I hope everyone knows, that the solution is obvious. You need to place smart (and not fast) chargers at your workplace. Which will charge the car with solar, during the day. You need to encourage the companies to install this, and the employees to use it. For example price reduction for the electricity, incentives, tax free stuff. And install solar panels.
In the meantime, they need to work on the low voltage network. This "sun is shining too high, car charging too low" means they need more cabling. It is really not the consumers problem, but the DSO-s.

Yeah, if you live somewhere with high insolation perhaps lots of local solar charging during the day would work.

Not sure the UK is such a place.

As noted above the grid will not cope with significant amounts of charging during the day as things stand.

[fcb]

I think you're all being a little negative about the situation and the future.  I've lived with an EV for over two years now, and I've had a hand in designing some of the chargers for them, so have been pretty immersed in the field.

Outside of Norway, the uptake as a % of total is small (although China is the one to watch), it's growing for sure, but it looks like the car manufacturers will win in delaying the switch to 100% EV with mild hybridisation for sometime to come.  Will we all be buying EV in the future - yes, in the next 5 years no.  Mild plug in's aren't a big threat to the grid.

Chargers are getting more intelligent. The vast majority of KWh's delivered to EV's are from home, in the evening - I have the data to back this up.  Next is workplace charging and that is intelligent (we can do active load management, load-balancing, remote grid control etc..), all this goes to protect the local grid and works now.  Home chargers will have this capability next year, and you can throttle the car charger comfortably from 1.5KW to 7.2KW (& off) in around a second, and this functionality will probably be mandated in the next couple of years.

In my experience (40,000 miles +) you use something like 0.250KWh per mile travelled, so a 10 hour charge (most UK chargers are 32A) you'd be able to pump 288 miles of range overnight - but the reality is you might only need 40 miles, so you can charge at a couple of KW easily.

Local storage is becoming a thing. This is taking off surprisingly quickly, the uptake could be higher than solar panels and there are some inventive tariff's and financing options in the works, this could pretty much turn the entire grid into 'base load'.  V2G might have well have the same effect and may well be mandatory in the next few years.  Car manufacturers WILL become energy companies.

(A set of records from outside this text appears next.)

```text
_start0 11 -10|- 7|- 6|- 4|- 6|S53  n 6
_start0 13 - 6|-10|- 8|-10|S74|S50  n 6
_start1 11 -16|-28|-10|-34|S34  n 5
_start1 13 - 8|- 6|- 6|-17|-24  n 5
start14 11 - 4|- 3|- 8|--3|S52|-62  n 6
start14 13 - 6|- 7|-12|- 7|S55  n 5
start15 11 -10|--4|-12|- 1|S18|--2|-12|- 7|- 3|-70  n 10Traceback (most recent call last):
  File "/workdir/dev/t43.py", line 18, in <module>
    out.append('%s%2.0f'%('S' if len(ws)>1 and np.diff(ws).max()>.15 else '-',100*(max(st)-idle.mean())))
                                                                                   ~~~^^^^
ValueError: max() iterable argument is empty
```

Apart from Norway (with it's super high tax on ICE) I have seen no evidence of a problem now or any panic/concern from the network operators.

[Avacee]

I posted this link from the UK's National Grid in another thread but seems relevant here:
http://fes.nationalgrid.com/media/1253/final-fes-2017-updated-interactive-pdf-44-amended.pdf

It's the National Grid's long-term projections of energy demand.
Section 5.3 specifically mentions the increase in Peak Demand from the charging of electric vehicles.

In essence the UK needs 5 more Nuclear Power Stations the size of Hinckley (which took years to agree, will take years to bring online and thanks to our incompetent government signing one of the stupidest and most financially crippling agreements in history will be financial millstone around the neck of consumers for 50+ years). The UK can't expect many more Nuclear Plants in the short-term.

Unsurprisingly the report also states that the National Grid needs to spend a considerable amount of money upgrading current infrastructure to cope with the increase in electricity usage (and doubt bigger director's bonuses, etc)

[tszaboo]

Norway is a beautiful country but from what I remember there isn't a whole lot of sun in winter.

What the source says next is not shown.